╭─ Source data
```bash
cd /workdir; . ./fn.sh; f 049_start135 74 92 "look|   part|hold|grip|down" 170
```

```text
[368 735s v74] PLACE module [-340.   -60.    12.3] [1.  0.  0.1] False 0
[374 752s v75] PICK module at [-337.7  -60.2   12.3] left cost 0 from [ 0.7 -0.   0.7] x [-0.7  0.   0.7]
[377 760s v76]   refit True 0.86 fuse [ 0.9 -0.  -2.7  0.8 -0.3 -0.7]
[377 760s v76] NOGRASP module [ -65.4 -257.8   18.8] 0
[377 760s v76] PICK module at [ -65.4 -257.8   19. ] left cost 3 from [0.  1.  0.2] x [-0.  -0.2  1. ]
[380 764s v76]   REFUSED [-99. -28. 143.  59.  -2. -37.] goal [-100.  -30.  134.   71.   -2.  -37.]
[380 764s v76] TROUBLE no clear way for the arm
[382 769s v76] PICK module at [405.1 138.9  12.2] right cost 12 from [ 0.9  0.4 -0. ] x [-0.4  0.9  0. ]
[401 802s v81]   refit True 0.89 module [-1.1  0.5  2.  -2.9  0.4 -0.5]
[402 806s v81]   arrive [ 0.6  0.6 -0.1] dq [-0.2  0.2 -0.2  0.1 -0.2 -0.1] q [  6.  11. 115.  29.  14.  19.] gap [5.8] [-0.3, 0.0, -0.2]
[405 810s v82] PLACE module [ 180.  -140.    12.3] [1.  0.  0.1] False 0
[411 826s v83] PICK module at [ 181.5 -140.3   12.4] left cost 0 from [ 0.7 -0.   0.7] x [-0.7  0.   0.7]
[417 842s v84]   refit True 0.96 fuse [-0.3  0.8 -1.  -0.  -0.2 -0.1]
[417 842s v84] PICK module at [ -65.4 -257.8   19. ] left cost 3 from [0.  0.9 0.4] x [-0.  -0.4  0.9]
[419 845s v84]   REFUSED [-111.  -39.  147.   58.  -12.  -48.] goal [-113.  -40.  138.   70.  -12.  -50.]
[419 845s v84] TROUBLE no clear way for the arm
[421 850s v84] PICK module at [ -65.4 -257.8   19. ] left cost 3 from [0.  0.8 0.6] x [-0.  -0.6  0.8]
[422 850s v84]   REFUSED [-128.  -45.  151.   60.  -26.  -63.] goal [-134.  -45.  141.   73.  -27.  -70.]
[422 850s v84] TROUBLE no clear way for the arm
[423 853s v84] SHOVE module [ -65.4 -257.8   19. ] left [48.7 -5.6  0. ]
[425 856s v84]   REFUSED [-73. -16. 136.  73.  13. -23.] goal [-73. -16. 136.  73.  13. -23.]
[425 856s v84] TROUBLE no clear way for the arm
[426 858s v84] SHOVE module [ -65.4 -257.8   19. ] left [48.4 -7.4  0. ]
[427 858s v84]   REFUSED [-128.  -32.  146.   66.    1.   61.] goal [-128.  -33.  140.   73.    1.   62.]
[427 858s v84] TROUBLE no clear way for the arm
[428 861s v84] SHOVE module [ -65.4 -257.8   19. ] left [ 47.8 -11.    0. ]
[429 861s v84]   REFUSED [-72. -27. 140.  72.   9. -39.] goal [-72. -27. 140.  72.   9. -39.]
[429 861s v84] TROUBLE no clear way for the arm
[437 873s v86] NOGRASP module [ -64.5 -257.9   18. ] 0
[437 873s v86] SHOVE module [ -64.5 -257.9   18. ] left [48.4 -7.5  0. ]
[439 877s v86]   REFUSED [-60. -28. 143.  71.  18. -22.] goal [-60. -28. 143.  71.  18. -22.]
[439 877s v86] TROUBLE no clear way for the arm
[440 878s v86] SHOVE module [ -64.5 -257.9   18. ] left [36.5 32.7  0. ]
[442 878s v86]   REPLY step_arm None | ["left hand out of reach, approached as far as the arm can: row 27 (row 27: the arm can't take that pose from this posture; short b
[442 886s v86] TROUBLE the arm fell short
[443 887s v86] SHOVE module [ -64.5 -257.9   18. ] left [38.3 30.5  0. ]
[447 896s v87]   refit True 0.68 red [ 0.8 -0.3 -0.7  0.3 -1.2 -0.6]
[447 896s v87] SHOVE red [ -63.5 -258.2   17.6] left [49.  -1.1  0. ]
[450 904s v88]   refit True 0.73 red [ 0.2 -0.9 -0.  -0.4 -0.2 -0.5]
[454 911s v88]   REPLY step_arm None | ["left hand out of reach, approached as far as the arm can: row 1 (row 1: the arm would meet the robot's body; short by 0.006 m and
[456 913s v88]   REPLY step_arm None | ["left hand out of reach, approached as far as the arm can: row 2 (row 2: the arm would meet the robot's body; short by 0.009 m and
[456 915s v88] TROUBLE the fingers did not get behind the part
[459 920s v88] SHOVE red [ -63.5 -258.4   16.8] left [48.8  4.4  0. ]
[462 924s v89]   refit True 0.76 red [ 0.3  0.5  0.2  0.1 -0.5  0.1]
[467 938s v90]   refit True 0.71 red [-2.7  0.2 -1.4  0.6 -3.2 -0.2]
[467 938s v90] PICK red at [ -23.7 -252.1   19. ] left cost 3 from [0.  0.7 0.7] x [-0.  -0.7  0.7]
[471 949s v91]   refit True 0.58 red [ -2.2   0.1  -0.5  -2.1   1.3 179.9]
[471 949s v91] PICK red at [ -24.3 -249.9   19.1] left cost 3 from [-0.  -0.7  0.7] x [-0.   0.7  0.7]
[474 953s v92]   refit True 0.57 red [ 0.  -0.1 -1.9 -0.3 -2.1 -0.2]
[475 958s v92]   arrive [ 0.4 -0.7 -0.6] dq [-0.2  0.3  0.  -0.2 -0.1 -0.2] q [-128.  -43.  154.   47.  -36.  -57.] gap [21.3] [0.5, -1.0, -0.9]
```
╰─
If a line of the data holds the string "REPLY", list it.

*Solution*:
[442 878s v86]   REPLY step_arm None | ["left hand out of reach, approached as far as the arm can: row 27 (row 27: the arm can't take that pose from this posture; short b
[454 911s v88]   REPLY step_arm None | ["left hand out of reach, approached as far as the arm can: row 1 (row 1: the arm would meet the robot's body; short by 0.006 m and
[456 913s v88]   REPLY step_arm None | ["left hand out of reach, approached as far as the arm can: row 2 (row 2: the arm would meet the robot's body; short by 0.009 m and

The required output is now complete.